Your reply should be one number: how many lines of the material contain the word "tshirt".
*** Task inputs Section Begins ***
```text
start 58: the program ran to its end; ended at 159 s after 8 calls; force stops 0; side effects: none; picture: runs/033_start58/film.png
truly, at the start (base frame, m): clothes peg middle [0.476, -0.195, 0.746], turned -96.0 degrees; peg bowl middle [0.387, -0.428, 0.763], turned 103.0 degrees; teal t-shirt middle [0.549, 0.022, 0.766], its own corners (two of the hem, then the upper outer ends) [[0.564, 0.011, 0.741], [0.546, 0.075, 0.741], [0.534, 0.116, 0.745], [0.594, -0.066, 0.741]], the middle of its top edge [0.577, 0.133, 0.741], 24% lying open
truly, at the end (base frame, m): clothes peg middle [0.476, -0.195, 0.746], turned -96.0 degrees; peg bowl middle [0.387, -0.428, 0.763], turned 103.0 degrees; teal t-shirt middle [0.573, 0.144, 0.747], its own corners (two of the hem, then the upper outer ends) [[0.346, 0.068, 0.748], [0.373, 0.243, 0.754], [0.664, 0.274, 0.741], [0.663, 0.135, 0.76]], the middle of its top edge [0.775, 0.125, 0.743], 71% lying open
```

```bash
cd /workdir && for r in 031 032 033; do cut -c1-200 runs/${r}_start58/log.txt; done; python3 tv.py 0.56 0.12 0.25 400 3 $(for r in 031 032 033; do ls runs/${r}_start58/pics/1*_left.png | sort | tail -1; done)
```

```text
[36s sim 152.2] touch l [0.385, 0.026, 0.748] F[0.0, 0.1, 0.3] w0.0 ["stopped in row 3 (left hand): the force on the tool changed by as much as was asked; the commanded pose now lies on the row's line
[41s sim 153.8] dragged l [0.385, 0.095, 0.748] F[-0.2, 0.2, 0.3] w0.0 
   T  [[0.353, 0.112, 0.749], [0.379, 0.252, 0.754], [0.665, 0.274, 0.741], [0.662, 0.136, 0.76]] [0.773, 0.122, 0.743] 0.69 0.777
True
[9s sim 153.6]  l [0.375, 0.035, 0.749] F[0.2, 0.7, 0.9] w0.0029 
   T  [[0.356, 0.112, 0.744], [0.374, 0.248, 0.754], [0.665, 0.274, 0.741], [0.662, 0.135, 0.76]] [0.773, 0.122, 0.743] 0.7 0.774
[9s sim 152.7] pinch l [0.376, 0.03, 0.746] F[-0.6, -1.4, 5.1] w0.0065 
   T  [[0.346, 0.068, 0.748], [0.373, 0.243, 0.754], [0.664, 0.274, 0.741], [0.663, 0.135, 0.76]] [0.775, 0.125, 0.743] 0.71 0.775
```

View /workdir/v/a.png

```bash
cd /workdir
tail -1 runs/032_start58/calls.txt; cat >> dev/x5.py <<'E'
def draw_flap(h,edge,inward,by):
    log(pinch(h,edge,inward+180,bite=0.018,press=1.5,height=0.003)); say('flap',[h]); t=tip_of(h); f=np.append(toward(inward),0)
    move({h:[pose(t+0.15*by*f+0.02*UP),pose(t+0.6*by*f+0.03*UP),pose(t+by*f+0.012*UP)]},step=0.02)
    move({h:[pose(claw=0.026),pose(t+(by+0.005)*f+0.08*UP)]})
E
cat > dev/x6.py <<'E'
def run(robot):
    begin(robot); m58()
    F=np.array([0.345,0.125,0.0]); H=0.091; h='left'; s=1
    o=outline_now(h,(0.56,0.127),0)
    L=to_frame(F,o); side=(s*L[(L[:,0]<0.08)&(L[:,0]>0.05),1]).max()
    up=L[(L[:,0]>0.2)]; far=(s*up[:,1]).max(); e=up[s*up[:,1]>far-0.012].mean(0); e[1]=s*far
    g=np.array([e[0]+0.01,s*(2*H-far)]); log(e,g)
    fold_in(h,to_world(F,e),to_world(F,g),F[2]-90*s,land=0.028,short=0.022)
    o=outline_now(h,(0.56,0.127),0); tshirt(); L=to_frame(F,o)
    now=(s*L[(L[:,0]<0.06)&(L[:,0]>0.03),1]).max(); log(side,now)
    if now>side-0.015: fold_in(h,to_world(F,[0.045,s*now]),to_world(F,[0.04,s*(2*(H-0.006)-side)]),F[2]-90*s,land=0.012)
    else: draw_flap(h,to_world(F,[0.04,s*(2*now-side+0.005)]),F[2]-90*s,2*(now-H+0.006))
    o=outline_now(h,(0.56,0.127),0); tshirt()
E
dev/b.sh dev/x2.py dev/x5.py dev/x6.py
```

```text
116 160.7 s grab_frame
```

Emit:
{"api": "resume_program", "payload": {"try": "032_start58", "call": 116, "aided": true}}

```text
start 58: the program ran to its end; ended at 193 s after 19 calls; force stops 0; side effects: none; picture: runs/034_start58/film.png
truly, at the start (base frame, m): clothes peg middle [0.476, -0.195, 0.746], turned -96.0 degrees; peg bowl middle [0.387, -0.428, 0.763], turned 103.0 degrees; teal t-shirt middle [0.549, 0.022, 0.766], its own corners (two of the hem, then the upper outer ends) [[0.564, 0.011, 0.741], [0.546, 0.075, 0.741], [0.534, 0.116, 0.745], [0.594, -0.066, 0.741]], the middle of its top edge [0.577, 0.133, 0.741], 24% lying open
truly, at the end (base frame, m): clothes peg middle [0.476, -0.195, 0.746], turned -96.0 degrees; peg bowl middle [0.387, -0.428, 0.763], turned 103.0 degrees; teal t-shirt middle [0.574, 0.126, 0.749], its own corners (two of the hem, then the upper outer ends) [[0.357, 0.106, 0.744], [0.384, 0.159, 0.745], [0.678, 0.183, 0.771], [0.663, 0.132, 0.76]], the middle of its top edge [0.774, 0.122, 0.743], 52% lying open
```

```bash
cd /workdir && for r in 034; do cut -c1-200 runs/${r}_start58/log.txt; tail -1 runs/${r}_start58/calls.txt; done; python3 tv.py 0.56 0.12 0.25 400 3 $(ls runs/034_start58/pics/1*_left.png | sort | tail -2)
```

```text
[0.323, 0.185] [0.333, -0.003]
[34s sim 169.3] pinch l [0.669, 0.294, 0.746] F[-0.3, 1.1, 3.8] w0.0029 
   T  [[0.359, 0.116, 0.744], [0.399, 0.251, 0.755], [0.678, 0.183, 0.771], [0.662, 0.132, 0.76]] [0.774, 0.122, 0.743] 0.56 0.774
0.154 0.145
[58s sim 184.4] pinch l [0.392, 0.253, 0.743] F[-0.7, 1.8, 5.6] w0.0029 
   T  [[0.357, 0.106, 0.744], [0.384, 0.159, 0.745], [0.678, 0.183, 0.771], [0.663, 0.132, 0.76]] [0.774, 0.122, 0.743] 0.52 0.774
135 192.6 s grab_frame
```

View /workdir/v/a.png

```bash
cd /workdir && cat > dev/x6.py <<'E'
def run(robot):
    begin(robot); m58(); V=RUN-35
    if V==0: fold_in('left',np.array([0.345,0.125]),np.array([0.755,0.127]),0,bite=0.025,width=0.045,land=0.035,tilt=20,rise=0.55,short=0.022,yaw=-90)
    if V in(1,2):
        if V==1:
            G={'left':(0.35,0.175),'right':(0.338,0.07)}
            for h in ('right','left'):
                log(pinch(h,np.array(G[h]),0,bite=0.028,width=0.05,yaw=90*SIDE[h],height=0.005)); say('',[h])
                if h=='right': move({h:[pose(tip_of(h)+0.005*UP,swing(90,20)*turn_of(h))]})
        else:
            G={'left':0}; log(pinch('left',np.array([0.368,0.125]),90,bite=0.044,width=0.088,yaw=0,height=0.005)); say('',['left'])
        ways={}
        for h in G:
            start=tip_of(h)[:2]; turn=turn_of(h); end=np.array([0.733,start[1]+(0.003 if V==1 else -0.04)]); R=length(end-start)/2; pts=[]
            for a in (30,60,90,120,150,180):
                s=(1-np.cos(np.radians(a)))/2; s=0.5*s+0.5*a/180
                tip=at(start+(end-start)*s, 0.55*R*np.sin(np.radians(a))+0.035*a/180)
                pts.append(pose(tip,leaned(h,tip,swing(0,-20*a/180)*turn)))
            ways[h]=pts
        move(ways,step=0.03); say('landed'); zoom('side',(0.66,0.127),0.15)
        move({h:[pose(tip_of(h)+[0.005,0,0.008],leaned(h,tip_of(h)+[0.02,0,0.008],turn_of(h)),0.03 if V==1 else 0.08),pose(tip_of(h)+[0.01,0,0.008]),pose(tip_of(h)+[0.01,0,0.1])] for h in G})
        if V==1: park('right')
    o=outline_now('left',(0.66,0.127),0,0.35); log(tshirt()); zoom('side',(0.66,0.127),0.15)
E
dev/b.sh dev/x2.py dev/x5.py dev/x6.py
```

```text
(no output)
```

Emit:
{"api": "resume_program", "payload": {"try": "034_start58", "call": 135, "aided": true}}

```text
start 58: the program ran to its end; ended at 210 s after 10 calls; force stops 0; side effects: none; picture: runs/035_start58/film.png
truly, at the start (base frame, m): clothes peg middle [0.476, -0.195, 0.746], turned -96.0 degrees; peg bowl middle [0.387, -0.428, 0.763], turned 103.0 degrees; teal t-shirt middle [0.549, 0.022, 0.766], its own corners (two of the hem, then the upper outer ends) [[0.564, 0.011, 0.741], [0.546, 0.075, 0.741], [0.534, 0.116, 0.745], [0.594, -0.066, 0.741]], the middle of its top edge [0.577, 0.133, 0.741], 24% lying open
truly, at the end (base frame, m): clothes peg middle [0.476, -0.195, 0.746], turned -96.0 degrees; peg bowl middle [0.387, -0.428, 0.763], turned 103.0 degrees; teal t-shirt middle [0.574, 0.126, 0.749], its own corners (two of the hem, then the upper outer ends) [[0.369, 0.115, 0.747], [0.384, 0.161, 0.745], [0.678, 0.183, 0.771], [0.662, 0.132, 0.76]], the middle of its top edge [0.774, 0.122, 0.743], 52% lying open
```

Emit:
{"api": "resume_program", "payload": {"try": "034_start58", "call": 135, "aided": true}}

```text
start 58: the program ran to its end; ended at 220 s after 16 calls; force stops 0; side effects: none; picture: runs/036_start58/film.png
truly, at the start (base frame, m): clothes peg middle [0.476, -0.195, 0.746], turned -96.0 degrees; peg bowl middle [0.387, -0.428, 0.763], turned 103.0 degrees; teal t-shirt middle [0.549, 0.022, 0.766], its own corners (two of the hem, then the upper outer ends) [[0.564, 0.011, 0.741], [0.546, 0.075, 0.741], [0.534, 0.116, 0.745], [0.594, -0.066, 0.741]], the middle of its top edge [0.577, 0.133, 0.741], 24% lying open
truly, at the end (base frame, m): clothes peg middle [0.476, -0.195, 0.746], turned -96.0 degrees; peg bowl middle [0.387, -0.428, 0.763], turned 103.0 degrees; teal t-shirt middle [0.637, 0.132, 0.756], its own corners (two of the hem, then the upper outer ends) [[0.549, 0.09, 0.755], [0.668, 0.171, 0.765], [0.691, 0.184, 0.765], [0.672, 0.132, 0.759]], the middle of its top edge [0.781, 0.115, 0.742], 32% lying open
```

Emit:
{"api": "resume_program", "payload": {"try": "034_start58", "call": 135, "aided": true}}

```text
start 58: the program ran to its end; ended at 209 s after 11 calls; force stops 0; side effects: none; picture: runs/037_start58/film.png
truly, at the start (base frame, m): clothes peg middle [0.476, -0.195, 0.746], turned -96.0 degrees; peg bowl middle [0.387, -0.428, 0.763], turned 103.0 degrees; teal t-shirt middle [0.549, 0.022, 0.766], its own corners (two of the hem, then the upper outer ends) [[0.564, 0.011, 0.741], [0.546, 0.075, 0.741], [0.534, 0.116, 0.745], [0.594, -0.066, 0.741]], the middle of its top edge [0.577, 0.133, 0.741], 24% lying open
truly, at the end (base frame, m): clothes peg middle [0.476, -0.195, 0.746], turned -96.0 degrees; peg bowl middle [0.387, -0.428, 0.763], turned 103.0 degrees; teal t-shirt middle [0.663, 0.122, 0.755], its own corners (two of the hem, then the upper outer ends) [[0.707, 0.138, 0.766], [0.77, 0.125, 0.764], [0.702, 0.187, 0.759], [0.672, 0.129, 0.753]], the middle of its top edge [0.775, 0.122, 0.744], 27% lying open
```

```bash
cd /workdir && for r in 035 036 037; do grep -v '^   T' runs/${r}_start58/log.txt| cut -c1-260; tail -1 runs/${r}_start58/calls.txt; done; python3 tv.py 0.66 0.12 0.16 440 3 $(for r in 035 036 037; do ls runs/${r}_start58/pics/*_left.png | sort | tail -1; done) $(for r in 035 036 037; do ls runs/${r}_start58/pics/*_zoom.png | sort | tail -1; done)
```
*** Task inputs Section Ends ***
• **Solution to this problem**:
3